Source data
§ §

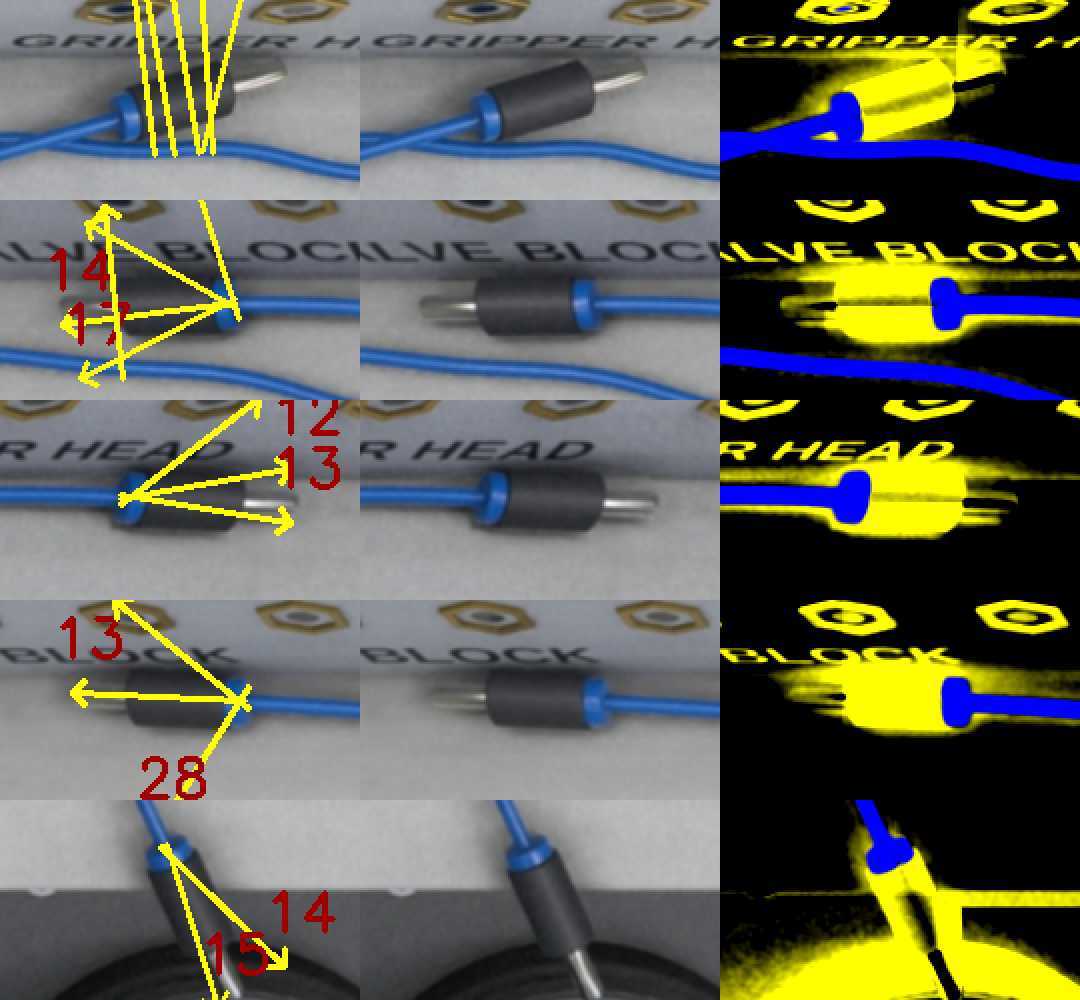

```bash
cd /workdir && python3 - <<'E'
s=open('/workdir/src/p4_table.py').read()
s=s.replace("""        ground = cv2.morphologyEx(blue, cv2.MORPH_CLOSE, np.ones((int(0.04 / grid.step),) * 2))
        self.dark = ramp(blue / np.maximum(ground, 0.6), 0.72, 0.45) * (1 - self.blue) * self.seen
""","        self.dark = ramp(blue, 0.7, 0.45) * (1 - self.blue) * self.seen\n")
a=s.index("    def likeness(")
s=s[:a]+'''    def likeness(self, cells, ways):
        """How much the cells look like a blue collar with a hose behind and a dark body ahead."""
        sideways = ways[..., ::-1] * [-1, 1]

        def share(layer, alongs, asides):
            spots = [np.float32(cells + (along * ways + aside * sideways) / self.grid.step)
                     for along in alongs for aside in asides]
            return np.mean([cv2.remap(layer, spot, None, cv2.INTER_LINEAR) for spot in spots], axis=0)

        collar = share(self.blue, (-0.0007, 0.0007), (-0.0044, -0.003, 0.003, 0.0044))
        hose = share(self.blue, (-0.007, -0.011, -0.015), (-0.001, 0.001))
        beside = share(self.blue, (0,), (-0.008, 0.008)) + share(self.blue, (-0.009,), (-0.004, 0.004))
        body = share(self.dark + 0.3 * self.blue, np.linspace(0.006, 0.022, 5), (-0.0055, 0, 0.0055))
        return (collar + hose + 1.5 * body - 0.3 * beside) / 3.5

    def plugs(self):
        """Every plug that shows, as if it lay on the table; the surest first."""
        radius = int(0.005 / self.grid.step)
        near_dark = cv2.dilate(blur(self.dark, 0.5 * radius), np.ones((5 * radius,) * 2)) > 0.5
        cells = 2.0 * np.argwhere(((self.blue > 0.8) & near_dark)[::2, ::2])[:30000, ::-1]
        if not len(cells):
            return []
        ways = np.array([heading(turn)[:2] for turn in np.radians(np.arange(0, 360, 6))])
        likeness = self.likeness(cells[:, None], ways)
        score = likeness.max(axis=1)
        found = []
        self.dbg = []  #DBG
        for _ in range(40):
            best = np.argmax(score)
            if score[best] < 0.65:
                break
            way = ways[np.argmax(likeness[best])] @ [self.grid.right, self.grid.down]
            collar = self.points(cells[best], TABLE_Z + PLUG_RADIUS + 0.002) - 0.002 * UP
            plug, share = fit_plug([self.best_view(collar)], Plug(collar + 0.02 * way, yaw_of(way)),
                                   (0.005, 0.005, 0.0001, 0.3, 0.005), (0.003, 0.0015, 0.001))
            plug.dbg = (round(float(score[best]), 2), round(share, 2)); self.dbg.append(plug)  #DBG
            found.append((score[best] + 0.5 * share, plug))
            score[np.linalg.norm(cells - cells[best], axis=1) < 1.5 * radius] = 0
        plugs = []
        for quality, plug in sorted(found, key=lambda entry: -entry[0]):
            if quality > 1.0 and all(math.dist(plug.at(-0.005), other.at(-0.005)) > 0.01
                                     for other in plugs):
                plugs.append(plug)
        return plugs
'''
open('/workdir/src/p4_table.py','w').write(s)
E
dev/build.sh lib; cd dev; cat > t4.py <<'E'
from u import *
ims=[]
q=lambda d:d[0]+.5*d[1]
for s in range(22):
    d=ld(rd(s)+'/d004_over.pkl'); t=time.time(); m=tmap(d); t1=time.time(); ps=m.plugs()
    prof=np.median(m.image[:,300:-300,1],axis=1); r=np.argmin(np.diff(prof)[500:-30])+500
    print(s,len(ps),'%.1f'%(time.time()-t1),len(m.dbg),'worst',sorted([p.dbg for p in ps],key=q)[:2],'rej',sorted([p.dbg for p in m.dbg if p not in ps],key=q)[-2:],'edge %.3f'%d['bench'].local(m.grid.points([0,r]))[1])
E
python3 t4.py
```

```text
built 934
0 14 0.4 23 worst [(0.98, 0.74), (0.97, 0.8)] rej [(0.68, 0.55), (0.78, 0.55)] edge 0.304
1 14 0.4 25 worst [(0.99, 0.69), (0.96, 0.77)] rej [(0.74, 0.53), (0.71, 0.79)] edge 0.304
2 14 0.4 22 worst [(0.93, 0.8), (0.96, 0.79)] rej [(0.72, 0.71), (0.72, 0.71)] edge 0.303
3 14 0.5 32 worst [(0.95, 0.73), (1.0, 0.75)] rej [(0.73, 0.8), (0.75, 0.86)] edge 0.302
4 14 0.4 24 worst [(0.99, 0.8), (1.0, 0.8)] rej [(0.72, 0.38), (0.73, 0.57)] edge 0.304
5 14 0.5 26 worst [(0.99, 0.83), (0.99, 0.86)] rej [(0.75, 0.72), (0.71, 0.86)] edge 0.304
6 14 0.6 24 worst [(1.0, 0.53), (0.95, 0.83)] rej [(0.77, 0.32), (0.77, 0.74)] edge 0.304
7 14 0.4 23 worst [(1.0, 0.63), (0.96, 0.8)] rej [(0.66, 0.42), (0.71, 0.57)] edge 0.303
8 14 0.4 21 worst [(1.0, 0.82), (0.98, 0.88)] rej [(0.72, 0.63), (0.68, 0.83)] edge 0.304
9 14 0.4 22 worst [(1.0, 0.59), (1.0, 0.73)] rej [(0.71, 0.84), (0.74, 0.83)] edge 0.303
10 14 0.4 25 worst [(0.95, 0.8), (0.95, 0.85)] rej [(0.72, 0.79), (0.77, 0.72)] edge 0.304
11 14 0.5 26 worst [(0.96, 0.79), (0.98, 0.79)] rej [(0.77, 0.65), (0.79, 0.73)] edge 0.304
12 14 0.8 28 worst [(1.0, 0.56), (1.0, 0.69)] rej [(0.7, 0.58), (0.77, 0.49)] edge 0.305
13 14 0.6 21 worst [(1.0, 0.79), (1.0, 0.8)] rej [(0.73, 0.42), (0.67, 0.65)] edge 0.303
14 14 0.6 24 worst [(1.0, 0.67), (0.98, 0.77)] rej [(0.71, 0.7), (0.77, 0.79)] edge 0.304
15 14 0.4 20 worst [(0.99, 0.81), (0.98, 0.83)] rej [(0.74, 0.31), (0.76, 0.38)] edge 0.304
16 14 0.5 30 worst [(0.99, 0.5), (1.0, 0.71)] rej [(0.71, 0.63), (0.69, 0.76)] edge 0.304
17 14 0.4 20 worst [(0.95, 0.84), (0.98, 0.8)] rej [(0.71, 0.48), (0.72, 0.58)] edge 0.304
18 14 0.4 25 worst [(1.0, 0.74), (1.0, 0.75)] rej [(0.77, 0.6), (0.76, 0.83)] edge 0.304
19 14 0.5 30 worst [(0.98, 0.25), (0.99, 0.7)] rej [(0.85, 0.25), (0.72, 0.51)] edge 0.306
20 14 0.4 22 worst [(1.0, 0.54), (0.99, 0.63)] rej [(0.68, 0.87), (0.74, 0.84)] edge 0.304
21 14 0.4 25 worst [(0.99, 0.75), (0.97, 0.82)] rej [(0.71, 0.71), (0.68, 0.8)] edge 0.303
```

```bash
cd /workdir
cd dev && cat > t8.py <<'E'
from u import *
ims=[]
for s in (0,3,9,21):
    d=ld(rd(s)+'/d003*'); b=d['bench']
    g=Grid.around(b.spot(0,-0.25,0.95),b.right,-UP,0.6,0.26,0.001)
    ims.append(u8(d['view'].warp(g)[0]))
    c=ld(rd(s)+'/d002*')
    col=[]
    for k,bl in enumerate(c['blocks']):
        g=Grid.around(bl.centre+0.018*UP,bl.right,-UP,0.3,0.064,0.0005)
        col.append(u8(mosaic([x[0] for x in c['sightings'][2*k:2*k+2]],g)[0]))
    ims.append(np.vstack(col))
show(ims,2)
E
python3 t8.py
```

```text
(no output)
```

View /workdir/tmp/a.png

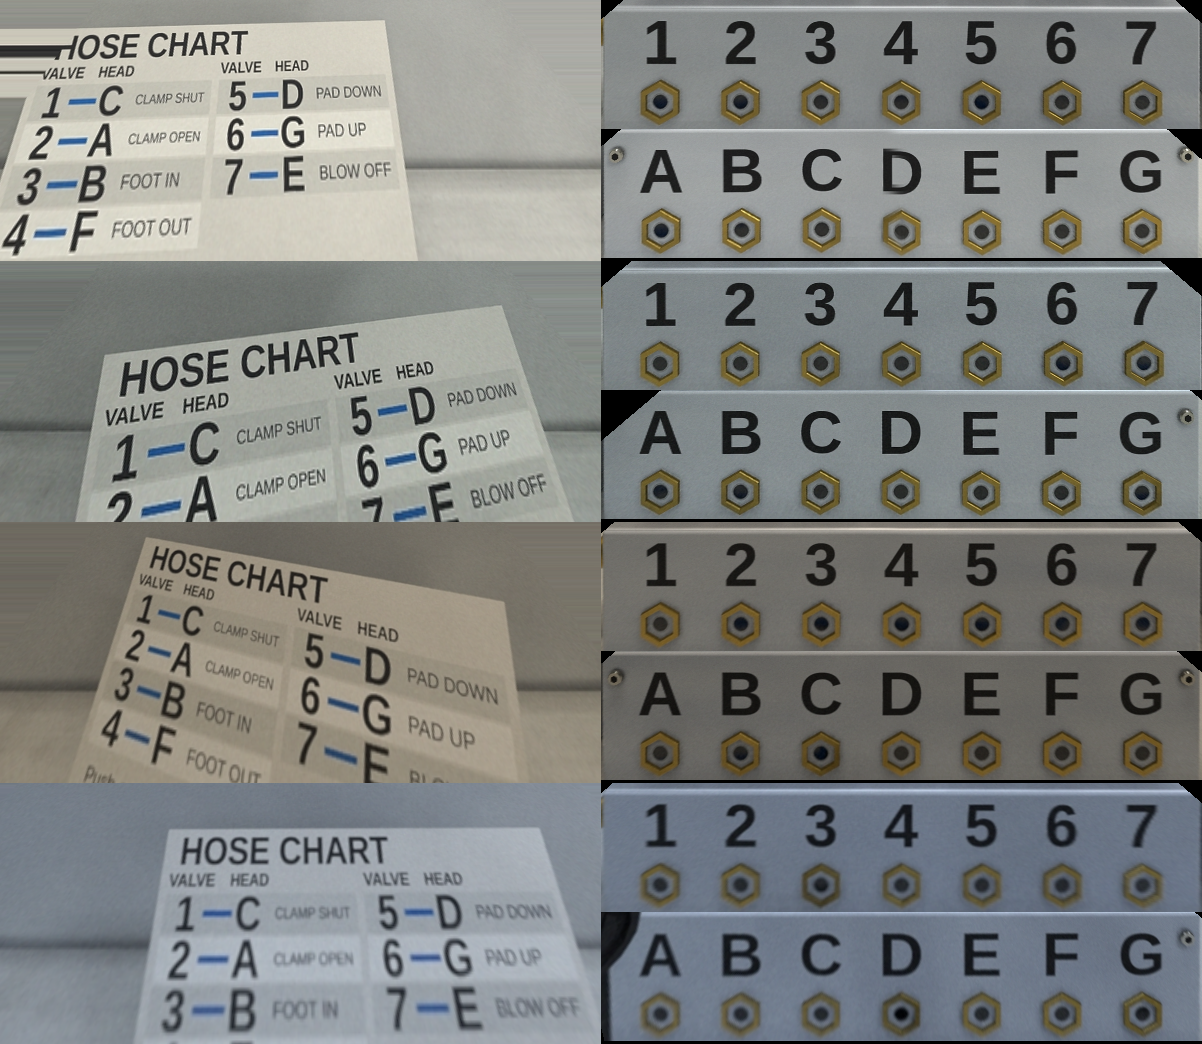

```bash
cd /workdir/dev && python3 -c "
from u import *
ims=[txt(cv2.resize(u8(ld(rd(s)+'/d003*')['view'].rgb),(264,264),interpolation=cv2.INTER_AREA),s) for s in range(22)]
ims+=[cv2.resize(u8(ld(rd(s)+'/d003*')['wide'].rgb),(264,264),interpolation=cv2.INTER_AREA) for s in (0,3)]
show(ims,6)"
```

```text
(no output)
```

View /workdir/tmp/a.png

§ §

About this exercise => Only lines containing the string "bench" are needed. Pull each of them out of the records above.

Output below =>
    print(s,len(ps),'%.1f'%(time.time()-t1),len(m.dbg),'worst',sorted([p.dbg for p in ps],key=q)[:2],'rej',sorted([p.dbg for p in m.dbg if p not in ps],key=q)[-2:],'edge %.3f'%d['bench'].local(m.grid.points([0,r]))[1])
    d=ld(rd(s)+'/d003*'); b=d['bench']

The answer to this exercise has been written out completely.